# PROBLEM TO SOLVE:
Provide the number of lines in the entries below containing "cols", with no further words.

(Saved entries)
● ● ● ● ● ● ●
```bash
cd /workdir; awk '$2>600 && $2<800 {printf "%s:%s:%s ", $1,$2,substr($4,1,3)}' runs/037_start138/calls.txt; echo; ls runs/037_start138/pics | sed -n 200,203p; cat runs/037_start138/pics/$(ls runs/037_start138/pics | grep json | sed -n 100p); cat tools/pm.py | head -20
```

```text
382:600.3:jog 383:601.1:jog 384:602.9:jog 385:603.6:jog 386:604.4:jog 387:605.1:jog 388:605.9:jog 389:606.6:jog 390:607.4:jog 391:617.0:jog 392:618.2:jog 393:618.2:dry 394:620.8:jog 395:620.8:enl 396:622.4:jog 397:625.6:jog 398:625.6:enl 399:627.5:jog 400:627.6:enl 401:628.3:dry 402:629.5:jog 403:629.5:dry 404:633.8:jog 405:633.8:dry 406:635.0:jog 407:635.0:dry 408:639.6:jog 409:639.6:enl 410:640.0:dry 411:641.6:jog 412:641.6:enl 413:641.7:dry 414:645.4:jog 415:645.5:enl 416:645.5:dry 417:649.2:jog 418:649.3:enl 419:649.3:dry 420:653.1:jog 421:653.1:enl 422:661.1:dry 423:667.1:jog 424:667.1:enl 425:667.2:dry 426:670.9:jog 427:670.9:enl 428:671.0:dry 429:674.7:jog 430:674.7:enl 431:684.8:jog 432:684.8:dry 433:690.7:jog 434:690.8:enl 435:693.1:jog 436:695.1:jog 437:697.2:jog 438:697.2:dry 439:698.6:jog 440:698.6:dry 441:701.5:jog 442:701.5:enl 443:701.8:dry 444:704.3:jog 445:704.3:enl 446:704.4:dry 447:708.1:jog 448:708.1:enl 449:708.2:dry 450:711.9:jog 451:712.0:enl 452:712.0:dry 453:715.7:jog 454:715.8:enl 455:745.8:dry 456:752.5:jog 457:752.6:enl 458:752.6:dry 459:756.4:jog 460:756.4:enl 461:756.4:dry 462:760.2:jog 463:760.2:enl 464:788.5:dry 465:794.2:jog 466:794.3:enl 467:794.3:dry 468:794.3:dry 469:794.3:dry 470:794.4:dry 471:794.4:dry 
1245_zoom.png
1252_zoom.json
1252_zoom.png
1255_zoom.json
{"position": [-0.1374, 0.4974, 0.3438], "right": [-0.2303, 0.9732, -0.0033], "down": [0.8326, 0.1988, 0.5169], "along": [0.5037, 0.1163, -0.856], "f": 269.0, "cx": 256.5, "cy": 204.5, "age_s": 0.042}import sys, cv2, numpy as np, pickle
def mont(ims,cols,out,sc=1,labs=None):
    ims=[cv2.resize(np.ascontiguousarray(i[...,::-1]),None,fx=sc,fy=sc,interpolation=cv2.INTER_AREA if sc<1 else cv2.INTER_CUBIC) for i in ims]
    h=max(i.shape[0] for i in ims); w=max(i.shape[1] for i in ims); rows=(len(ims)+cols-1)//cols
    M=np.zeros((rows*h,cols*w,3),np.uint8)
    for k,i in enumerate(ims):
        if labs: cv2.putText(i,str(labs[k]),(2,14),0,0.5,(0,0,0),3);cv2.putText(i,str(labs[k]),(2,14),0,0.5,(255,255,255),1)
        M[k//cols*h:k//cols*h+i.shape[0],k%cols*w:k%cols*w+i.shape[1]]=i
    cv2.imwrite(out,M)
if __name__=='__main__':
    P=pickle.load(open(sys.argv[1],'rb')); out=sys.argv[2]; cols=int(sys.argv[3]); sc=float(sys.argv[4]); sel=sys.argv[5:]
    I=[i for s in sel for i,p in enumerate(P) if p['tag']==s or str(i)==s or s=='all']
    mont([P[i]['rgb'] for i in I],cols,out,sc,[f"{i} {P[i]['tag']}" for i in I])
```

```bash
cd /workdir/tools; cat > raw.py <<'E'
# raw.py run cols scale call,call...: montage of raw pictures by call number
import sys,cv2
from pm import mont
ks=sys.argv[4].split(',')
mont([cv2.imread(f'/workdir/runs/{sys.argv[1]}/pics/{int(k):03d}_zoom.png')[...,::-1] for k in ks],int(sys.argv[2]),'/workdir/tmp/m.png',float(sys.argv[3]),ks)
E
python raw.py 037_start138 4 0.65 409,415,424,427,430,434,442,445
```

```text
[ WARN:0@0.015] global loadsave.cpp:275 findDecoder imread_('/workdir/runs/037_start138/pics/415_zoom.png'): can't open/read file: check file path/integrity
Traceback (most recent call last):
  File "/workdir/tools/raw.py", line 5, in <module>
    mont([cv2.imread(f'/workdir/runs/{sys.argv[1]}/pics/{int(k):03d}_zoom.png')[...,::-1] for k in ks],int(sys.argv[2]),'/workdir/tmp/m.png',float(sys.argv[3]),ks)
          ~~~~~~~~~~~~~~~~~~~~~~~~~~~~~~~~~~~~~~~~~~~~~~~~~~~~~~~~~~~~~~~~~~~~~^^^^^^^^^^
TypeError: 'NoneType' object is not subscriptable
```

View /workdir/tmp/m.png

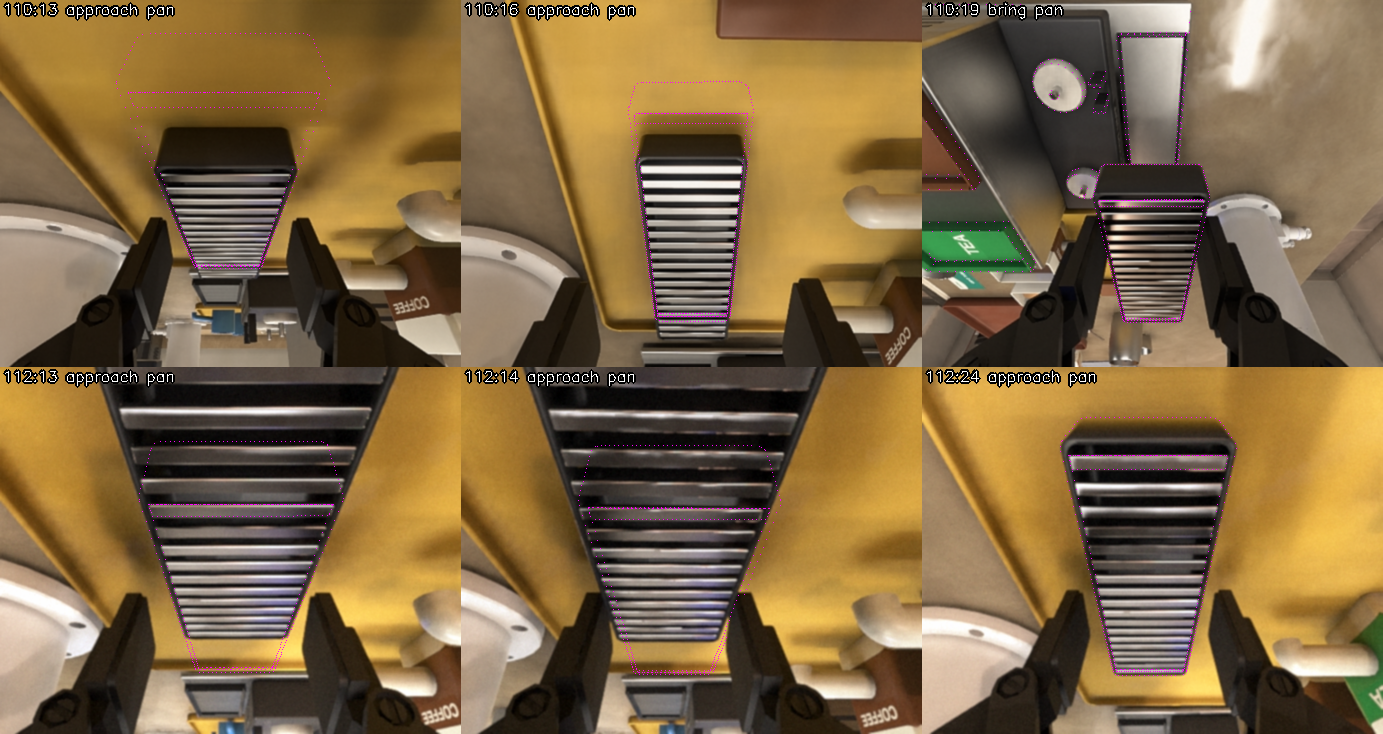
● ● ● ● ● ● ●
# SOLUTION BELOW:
7